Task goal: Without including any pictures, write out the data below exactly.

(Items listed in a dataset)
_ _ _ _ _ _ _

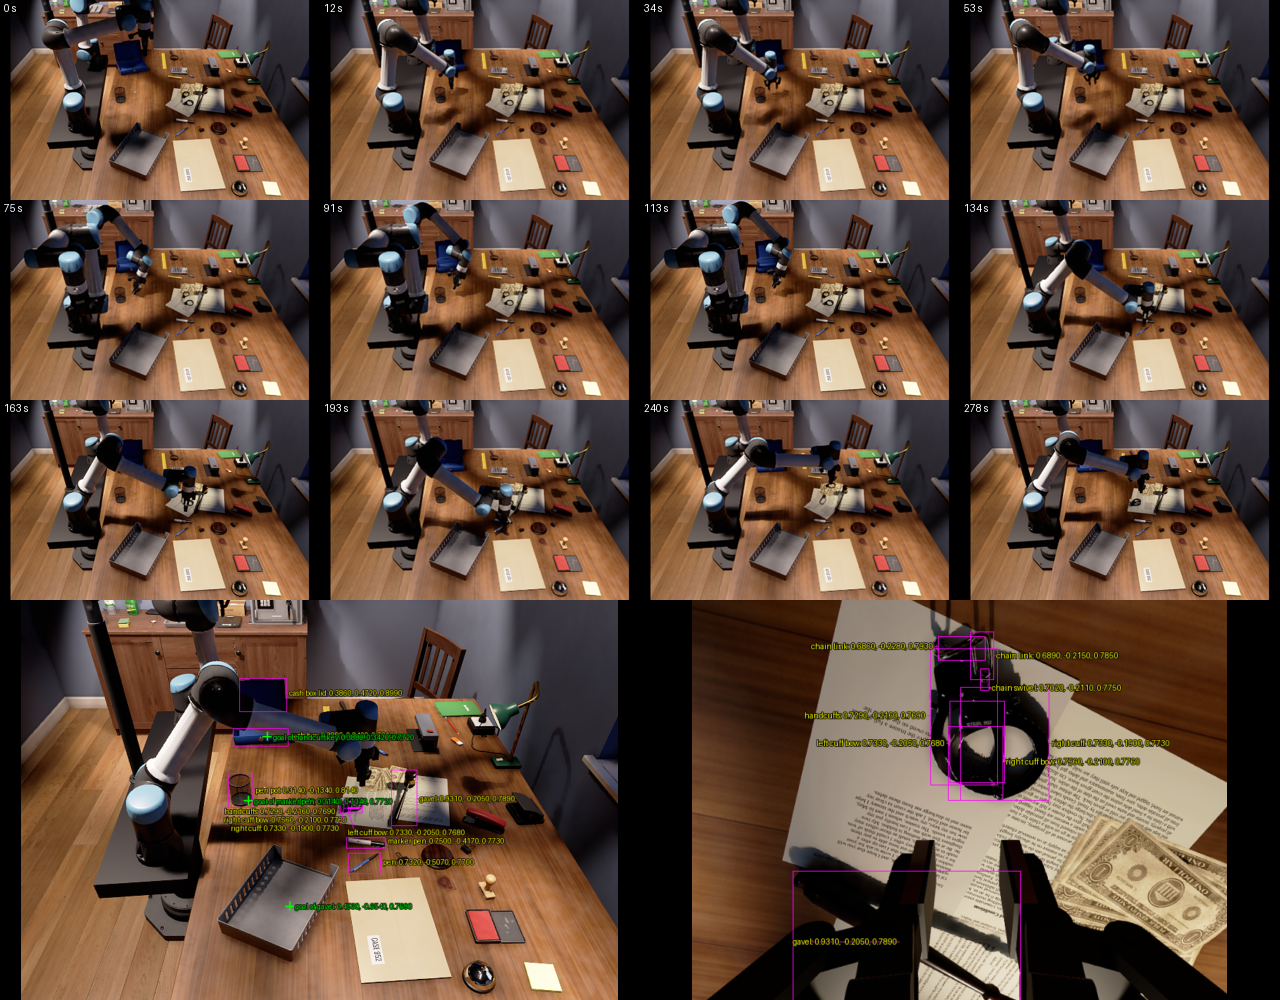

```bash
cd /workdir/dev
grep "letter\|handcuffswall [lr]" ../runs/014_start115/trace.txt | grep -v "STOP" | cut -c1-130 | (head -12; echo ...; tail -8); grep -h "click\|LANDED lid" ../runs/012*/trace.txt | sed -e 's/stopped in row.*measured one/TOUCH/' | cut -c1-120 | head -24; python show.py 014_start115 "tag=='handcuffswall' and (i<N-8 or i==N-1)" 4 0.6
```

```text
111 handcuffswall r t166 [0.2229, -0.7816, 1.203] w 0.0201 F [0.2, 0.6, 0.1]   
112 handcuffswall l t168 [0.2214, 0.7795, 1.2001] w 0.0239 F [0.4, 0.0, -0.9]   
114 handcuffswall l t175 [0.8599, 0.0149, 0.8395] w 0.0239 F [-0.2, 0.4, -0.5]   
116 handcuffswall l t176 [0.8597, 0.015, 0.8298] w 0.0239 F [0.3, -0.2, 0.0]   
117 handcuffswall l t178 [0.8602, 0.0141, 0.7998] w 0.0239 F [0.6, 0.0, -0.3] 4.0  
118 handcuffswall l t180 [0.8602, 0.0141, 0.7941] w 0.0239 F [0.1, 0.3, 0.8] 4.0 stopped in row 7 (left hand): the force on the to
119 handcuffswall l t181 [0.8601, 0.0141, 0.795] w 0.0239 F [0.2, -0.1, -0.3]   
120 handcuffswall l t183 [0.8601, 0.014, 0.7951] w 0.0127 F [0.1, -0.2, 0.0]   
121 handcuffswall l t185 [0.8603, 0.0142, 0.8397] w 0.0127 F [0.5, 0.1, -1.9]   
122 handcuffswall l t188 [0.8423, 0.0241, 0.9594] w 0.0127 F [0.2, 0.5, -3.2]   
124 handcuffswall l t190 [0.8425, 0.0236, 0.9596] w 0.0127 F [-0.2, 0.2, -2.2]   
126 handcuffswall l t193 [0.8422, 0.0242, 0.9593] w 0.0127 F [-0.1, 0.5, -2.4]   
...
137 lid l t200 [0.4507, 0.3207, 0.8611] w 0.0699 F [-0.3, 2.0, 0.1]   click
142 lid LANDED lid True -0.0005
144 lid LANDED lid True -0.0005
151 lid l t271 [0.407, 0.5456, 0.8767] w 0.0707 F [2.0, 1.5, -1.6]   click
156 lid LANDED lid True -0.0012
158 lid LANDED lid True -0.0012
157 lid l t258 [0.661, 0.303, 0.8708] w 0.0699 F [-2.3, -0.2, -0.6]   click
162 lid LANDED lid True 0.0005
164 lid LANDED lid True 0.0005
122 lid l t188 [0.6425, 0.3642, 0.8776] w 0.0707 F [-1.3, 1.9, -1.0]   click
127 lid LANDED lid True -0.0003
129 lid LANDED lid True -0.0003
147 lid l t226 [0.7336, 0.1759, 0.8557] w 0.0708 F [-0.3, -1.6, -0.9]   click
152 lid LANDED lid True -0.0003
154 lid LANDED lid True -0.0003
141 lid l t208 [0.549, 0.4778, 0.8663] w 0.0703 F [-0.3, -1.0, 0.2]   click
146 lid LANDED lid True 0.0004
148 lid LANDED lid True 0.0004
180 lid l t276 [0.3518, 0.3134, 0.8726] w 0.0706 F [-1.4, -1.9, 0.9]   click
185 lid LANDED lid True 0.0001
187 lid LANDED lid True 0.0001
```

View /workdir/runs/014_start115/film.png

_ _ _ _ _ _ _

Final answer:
```bash
cd /workdir/dev
grep "letter\|handcuffswall [lr]" ../runs/014_start115/trace.txt | grep -v "STOP" | cut -c1-130 | (head -12; echo ...; tail -8); grep -h "click\|LANDED lid" ../runs/012*/trace.txt | sed -e 's/stopped in row.*measured one/TOUCH/' | cut -c1-120 | head -24; python show.py 014_start115 "tag=='handcuffswall' and (i<N-8 or i==N-1)" 4 0.6
```

```text
111 handcuffswall r t166 [0.2229, -0.7816, 1.203] w 0.0201 F [0.2, 0.6, 0.1]   
112 handcuffswall l t168 [0.2214, 0.7795, 1.2001] w 0.0239 F [0.4, 0.0, -0.9]   
114 handcuffswall l t175 [0.8599, 0.0149, 0.8395] w 0.0239 F [-0.2, 0.4, -0.5]   
116 handcuffswall l t176 [0.8597, 0.015, 0.8298] w 0.0239 F [0.3, -0.2, 0.0]   
117 handcuffswall l t178 [0.8602, 0.0141, 0.7998] w 0.0239 F [0.6, 0.0, -0.3] 4.0  
118 handcuffswall l t180 [0.8602, 0.0141, 0.7941] w 0.0239 F [0.1, 0.3, 0.8] 4.0 stopped in row 7 (left hand): the force on the to
119 handcuffswall l t181 [0.8601, 0.0141, 0.795] w 0.0239 F [0.2, -0.1, -0.3]   
120 handcuffswall l t183 [0.8601, 0.014, 0.7951] w 0.0127 F [0.1, -0.2, 0.0]   
121 handcuffswall l t185 [0.8603, 0.0142, 0.8397] w 0.0127 F [0.5, 0.1, -1.9]   
122 handcuffswall l t188 [0.8423, 0.0241, 0.9594] w 0.0127 F [0.2, 0.5, -3.2]   
124 handcuffswall l t190 [0.8425, 0.0236, 0.9596] w 0.0127 F [-0.2, 0.2, -2.2]   
126 handcuffswall l t193 [0.8422, 0.0242, 0.9593] w 0.0127 F [-0.1, 0.5, -2.4]   
...
137 lid l t200 [0.4507, 0.3207, 0.8611] w 0.0699 F [-0.3, 2.0, 0.1]   click
142 lid LANDED lid True -0.0005
144 lid LANDED lid True -0.0005
151 lid l t271 [0.407, 0.5456, 0.8767] w 0.0707 F [2.0, 1.5, -1.6]   click
156 lid LANDED lid True -0.0012
158 lid LANDED lid True -0.0012
157 lid l t258 [0.661, 0.303, 0.8708] w 0.0699 F [-2.3, -0.2, -0.6]   click
162 lid LANDED lid True 0.0005
164 lid LANDED lid True 0.0005
122 lid l t188 [0.6425, 0.3642, 0.8776] w 0.0707 F [-1.3, 1.9, -1.0]   click
127 lid LANDED lid True -0.0003
129 lid LANDED lid True -0.0003
147 lid l t226 [0.7336, 0.1759, 0.8557] w 0.0708 F [-0.3, -1.6, -0.9]   click
152 lid LANDED lid True -0.0003
154 lid LANDED lid True -0.0003
141 lid l t208 [0.549, 0.4778, 0.8663] w 0.0703 F [-0.3, -1.0, 0.2]   click
146 lid LANDED lid True 0.0004
148 lid LANDED lid True 0.0004
180 lid l t276 [0.3518, 0.3134, 0.8726] w 0.0706 F [-1.4, -1.9, 0.9]   click
185 lid LANDED lid True 0.0001
187 lid LANDED lid True 0.0001
```

View /workdir/runs/014_start115/film.png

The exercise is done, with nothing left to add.